How NHS doctor pay rises could actually lose them money
Top NHS doctors face losing childcare benefits worth thousands of pounds as a result of June’s pay rises, according to analysis.
Doctors are receiving a 3.5 per cent headline pay rise in their June pay packets, backdated to April.
But many consultants – senior specialist doctors – risk being dragged over a pay threshold at which they lose certain benefits, unless they act.
Once a worker receives what’s known as an adjusted net income of over £100,000 for a tax year, they lose all their tax-free childcare, worth £2,000 a year, all of the 30 hours funded term-time childcare for 9-month to 3-year-old children, and half of the 30 hours for children aged between three and four.
The £100,000 threshold is calculated once pension contributions, gift aid donations, plus some other adjustments, are deducted, but also after other income, such as rental income or savings interest, is added.
After this month’s pay rise, a newly appointed consultant now earns £113,565.
After NHS pension contributions, their taxable income is around £99,369, leaving just £631 of headroom before they breach the threshold.
As a result, relatively small amounts of additional income, such as savings interest, dividends, private practice income or overtime, can result in the consultant exceeding £100,000. More experienced consultants will be over the threshold already.
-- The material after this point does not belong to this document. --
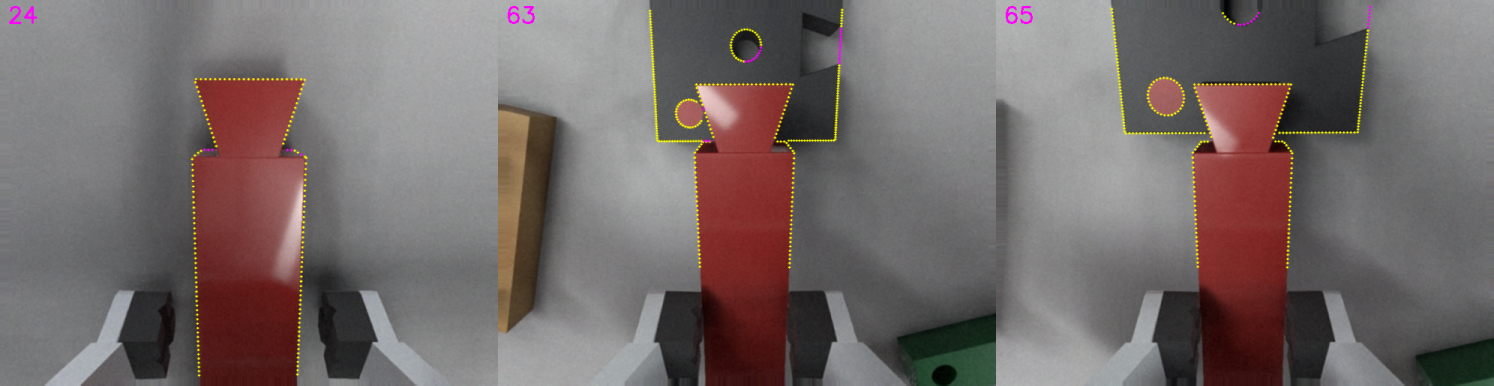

The loss of benefits can be significant. Calculations by AJ Bell suggest that the main earner in a family of two young children aged nine months and two years old would need to see their income increase to around £156,000 before the family got back to the same total disposable income as when they were earning £99,000.
What pay rise are doctors getting?
The new 2026/27 NHS pay uplifts of 3.5 per cent for most doctors are set to hit June pay packets, backdated to April.
The pay rises will be given to resident doctors – formerly known as junior doctors – even though members of the British Medical Association (BMA) union are striking over their most recent pay deal.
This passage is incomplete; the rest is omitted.